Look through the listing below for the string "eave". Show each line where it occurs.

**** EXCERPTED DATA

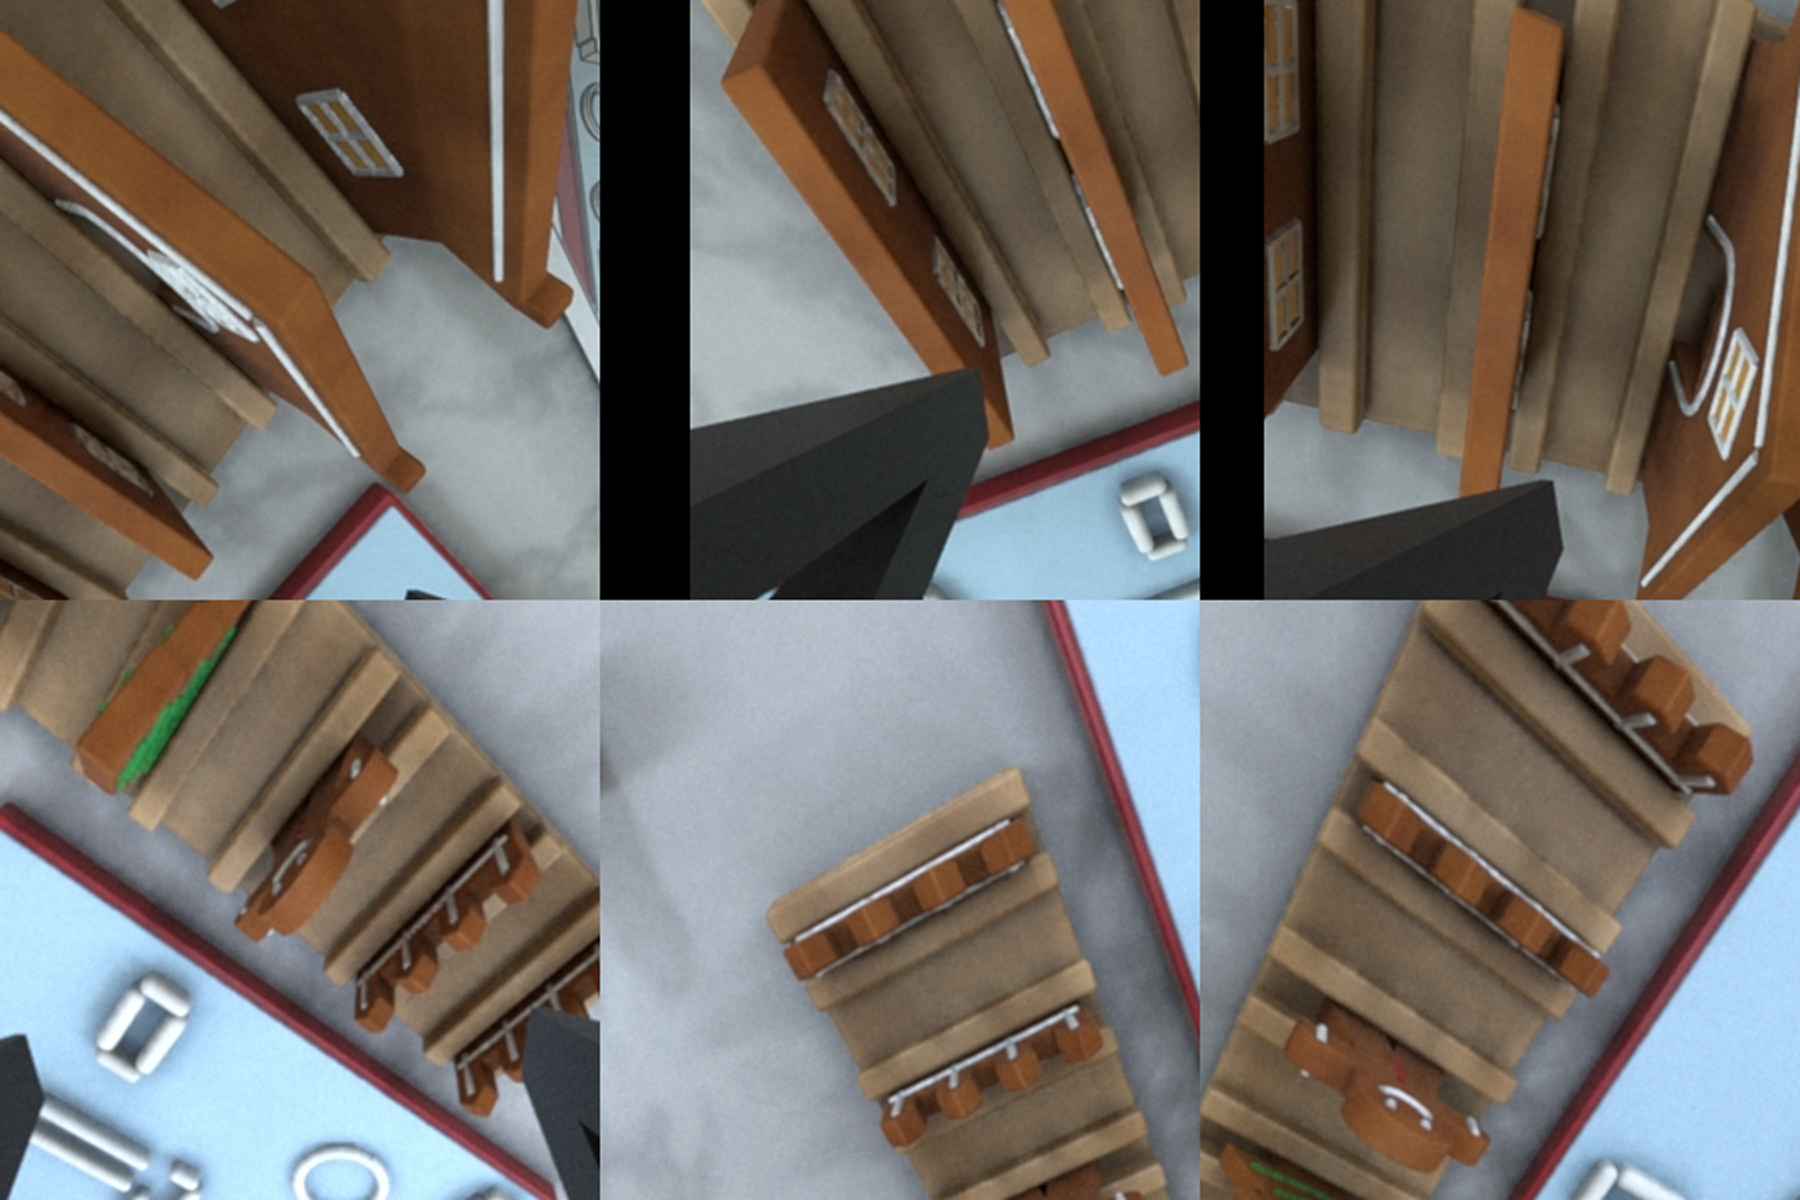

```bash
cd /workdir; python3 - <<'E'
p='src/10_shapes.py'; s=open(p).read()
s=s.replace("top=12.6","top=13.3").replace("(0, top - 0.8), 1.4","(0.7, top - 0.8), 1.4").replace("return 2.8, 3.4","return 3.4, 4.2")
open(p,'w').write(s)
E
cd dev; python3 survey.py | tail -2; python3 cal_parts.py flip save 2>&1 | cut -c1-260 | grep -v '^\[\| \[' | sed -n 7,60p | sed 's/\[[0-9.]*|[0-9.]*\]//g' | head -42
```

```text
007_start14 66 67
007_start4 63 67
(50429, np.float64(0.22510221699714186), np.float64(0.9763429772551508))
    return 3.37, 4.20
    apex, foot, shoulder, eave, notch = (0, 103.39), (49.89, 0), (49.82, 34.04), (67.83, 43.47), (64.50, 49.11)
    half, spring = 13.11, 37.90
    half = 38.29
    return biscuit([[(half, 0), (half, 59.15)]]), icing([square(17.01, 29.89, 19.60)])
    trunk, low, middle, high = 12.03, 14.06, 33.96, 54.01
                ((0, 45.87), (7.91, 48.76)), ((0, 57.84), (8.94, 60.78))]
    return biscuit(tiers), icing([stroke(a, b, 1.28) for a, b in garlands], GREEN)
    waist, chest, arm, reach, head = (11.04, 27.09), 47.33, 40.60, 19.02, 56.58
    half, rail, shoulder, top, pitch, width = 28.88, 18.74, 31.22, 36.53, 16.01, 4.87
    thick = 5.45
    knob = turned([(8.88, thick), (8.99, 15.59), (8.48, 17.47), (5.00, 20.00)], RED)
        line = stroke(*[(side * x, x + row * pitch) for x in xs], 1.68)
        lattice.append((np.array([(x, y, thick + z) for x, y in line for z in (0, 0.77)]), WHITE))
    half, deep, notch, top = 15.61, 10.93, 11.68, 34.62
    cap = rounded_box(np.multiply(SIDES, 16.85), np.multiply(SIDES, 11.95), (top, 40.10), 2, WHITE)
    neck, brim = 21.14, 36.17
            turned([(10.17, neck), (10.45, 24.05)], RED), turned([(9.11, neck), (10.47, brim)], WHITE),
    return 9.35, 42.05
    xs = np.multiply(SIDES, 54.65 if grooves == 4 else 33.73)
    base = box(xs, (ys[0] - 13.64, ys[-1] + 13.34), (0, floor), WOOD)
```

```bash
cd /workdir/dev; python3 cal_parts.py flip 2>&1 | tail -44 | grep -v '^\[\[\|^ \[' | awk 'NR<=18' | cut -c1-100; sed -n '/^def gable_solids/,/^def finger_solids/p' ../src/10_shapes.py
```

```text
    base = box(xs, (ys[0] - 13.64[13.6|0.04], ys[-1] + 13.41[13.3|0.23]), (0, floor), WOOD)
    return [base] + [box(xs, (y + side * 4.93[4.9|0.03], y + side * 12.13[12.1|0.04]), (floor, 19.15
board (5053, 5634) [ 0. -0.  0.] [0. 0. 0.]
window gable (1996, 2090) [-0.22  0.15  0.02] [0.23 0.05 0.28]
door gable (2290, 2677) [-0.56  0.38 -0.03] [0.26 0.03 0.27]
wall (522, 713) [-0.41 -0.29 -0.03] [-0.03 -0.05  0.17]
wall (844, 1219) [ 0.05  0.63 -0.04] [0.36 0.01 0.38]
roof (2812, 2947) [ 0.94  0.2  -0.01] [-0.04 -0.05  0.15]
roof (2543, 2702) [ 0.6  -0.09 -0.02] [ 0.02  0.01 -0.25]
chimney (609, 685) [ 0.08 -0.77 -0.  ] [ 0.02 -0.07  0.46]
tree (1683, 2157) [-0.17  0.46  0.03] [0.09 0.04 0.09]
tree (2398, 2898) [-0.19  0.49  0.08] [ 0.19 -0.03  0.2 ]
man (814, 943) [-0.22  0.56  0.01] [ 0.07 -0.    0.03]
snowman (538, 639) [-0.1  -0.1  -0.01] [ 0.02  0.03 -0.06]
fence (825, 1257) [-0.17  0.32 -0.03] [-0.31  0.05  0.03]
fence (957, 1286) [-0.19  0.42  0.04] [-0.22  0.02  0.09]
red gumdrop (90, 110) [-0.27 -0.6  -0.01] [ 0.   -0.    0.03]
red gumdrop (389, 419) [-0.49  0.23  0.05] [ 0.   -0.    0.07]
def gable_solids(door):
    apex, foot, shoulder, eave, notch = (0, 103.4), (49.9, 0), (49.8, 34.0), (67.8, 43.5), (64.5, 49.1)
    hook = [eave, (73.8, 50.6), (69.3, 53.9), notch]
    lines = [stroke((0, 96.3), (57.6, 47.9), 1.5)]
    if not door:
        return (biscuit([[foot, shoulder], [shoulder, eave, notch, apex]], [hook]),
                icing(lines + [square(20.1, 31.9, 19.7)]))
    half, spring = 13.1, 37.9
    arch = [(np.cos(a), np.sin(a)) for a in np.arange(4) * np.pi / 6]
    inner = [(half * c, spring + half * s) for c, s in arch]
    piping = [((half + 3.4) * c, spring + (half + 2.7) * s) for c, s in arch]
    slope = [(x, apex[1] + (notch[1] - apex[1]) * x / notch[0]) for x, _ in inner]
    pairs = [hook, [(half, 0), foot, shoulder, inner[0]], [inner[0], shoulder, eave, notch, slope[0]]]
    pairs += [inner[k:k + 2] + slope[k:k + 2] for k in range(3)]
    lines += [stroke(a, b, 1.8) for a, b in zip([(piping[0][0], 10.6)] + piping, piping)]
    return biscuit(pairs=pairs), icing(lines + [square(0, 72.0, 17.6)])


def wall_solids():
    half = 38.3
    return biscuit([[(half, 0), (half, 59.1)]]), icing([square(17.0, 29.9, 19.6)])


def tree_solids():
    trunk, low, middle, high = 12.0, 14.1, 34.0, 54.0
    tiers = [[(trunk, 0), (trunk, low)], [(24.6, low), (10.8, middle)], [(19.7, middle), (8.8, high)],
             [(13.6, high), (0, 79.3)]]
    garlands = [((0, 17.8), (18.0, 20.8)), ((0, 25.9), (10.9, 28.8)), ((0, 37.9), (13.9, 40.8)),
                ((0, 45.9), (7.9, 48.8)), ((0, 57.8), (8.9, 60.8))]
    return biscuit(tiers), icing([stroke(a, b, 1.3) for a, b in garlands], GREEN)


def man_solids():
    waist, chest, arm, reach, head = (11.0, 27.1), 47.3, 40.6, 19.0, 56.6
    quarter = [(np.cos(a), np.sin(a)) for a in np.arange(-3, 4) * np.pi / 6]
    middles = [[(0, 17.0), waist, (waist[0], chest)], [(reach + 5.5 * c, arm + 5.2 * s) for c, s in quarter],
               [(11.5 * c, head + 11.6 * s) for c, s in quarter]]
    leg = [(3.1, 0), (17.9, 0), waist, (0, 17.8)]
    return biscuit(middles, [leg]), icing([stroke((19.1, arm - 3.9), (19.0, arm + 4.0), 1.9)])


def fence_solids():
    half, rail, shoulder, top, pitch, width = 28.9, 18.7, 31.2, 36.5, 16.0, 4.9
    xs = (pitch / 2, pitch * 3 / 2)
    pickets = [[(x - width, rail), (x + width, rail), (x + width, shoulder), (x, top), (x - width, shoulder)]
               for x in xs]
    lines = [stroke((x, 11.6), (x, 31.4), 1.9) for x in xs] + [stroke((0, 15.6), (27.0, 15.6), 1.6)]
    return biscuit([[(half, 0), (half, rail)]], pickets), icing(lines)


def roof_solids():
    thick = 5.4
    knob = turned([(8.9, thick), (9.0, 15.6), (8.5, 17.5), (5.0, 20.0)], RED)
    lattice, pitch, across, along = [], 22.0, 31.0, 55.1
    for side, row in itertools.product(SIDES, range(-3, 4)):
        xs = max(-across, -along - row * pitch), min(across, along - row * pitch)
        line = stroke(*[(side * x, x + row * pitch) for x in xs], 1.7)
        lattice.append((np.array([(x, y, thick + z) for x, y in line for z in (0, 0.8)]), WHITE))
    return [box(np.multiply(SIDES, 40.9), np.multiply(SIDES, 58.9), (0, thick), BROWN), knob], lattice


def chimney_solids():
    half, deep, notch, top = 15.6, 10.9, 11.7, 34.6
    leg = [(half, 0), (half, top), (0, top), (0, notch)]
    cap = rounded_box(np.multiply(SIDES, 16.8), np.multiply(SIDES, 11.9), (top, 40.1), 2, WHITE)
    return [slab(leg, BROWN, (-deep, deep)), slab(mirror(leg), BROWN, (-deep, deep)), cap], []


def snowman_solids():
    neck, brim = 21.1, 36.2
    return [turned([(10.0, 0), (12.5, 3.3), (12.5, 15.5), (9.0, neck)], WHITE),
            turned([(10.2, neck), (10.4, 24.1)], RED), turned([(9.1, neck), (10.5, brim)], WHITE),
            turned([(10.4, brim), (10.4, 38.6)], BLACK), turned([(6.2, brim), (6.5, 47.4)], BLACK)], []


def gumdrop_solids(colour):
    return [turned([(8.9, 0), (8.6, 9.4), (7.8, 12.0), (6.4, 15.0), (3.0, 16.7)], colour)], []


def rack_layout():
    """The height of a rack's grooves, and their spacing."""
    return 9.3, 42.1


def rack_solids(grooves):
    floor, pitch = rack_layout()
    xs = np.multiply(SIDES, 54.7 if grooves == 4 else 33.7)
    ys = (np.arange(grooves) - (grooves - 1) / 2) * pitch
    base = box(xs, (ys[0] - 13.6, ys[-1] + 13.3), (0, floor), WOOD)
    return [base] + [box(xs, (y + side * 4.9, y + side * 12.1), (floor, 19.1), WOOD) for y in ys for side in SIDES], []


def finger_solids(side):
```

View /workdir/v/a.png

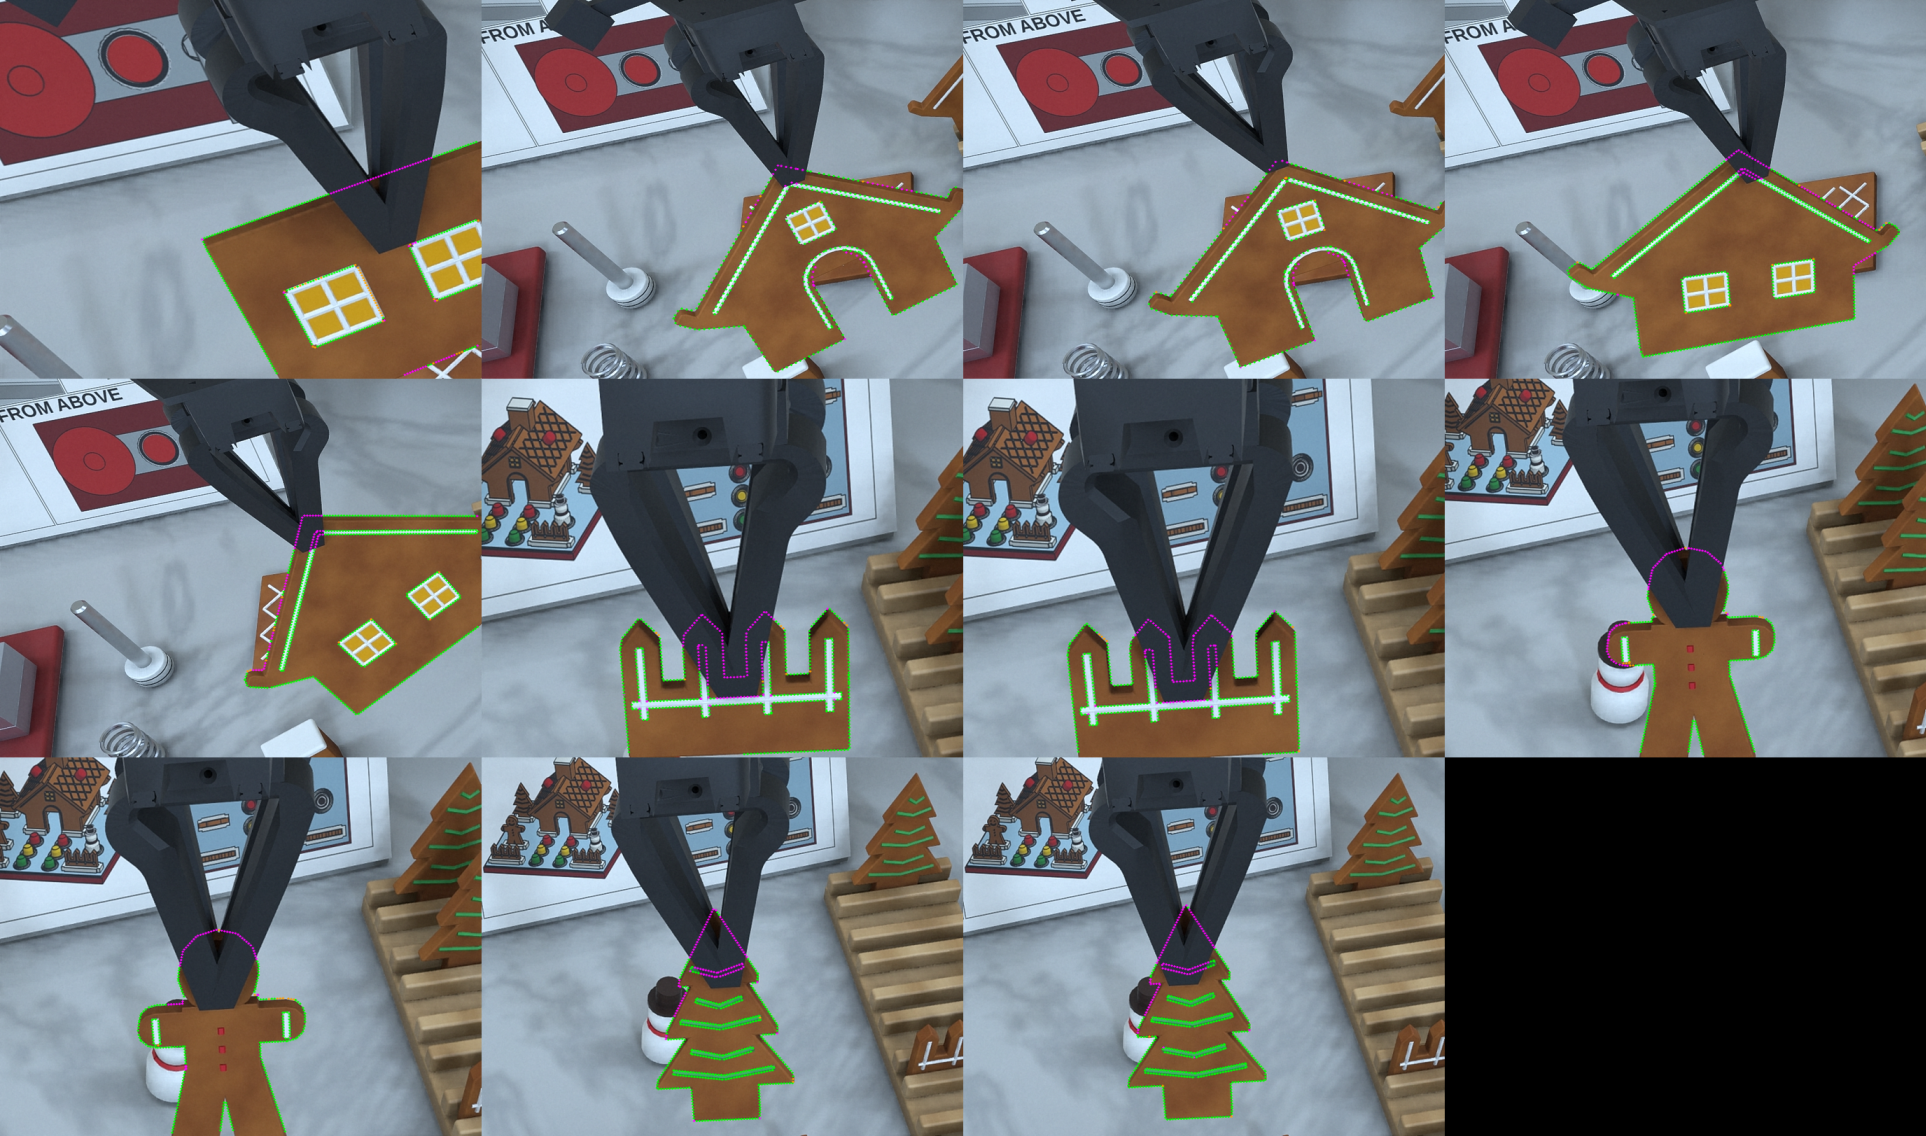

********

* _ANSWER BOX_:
    apex, foot, shoulder, eave, notch = (0, 103.39), (49.89, 0), (49.82, 34.04), (67.83, 43.47), (64.50, 49.11)
    apex, foot, shoulder, eave, notch = (0, 103.4), (49.9, 0), (49.8, 34.0), (67.8, 43.5), (64.5, 49.1)
    hook = [eave, (73.8, 50.6), (69.3, 53.9), notch]
        return (biscuit([[foot, shoulder], [shoulder, eave, notch, apex]], [hook]),
    pairs = [hook, [(half, 0), foot, shoulder, inner[0]], [inner[0], shoulder, eave, notch, slope[0]]]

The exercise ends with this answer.